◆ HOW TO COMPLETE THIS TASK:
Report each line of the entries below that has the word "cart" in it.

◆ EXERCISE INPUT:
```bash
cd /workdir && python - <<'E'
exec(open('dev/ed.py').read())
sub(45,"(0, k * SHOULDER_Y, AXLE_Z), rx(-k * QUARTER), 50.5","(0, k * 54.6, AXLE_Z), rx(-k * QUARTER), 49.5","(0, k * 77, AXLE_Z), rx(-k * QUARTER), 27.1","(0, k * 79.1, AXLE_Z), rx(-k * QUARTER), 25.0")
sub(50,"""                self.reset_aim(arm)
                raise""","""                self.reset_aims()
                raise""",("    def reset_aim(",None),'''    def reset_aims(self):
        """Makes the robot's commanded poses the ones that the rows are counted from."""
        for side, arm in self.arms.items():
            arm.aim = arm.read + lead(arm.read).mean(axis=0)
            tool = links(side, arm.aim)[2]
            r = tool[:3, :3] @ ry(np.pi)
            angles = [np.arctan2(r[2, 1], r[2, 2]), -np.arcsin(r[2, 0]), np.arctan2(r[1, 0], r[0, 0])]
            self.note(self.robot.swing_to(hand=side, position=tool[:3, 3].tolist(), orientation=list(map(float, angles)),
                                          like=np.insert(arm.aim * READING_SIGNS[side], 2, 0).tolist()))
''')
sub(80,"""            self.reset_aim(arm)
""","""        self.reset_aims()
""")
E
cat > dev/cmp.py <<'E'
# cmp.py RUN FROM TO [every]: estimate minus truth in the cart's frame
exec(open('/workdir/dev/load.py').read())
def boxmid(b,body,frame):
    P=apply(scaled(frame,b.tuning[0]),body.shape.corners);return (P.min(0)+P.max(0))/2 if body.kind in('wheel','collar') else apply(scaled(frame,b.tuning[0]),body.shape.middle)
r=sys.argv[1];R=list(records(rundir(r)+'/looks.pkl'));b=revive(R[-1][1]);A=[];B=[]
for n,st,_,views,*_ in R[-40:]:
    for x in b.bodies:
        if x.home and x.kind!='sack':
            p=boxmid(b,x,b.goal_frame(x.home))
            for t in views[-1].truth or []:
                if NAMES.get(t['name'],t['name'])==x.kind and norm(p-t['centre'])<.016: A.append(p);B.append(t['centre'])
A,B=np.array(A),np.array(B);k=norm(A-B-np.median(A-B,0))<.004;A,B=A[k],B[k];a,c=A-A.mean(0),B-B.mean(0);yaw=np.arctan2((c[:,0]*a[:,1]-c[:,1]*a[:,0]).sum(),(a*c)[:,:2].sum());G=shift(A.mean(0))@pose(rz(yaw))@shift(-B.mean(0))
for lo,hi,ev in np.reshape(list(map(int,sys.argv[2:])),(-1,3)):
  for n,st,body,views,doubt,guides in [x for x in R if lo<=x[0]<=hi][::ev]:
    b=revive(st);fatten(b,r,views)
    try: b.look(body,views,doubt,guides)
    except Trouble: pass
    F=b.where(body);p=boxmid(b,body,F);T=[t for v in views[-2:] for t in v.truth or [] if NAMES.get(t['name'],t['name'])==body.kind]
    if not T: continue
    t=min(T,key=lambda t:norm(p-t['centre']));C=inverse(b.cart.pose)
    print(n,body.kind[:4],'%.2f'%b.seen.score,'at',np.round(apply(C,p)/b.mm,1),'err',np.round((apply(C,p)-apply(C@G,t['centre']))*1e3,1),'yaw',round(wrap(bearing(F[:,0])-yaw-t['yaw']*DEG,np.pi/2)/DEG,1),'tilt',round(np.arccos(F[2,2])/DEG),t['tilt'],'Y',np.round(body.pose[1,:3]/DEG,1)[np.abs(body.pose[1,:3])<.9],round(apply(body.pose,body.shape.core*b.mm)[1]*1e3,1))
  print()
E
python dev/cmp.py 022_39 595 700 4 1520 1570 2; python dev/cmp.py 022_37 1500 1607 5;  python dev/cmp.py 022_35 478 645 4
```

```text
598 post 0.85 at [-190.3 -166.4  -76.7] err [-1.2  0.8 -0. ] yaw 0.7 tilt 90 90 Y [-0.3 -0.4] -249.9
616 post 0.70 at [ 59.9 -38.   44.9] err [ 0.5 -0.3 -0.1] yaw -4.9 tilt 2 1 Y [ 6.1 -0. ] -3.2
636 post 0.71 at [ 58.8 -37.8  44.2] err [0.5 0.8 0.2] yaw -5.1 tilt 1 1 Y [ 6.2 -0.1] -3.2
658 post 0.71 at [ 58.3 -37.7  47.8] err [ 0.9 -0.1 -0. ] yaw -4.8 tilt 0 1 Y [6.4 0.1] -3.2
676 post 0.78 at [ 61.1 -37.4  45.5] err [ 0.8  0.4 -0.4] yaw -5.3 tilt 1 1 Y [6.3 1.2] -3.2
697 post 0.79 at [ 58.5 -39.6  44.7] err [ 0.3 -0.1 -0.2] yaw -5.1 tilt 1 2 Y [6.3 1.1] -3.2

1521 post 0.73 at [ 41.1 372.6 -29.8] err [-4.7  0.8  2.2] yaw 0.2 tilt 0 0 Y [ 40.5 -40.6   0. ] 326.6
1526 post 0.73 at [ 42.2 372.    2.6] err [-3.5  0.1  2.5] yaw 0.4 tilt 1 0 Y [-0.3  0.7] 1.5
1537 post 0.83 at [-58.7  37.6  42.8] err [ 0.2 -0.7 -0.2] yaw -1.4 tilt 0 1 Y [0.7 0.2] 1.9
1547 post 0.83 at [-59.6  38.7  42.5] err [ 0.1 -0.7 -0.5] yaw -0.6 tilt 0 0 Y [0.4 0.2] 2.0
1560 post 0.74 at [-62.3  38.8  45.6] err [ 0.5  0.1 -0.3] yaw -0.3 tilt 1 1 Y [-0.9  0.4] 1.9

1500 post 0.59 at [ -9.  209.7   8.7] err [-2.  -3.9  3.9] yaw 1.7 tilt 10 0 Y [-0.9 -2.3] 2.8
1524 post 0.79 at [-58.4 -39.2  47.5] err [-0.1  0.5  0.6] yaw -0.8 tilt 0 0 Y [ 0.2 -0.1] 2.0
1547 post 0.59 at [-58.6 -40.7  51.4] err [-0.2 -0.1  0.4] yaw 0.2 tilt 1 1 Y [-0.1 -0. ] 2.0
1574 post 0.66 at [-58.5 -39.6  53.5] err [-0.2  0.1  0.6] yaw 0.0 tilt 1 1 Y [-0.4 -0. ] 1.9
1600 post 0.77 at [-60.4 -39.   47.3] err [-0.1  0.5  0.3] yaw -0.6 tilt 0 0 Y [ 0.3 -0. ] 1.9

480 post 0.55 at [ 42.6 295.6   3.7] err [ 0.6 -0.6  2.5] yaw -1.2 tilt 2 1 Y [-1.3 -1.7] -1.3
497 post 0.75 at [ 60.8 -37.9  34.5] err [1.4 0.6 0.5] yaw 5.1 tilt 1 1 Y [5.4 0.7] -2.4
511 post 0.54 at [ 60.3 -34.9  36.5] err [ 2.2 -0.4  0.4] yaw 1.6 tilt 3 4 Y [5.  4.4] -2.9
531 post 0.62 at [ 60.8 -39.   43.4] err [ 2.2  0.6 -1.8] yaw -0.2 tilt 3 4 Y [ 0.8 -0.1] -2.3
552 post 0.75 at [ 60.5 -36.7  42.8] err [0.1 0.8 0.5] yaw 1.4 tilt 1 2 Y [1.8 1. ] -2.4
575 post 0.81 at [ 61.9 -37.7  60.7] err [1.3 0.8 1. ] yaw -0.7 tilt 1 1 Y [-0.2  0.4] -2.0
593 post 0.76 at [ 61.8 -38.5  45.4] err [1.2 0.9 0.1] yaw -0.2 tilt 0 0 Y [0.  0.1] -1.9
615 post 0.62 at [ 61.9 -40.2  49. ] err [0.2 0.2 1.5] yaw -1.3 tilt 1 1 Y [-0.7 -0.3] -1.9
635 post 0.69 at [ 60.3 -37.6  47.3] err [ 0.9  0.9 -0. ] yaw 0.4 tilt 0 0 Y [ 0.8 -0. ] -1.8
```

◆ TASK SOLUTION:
# cmp.py RUN FROM TO [every]: estimate minus truth in the cart's frame
    t=min(T,key=lambda t:norm(p-t['centre']));C=inverse(b.cart.pose)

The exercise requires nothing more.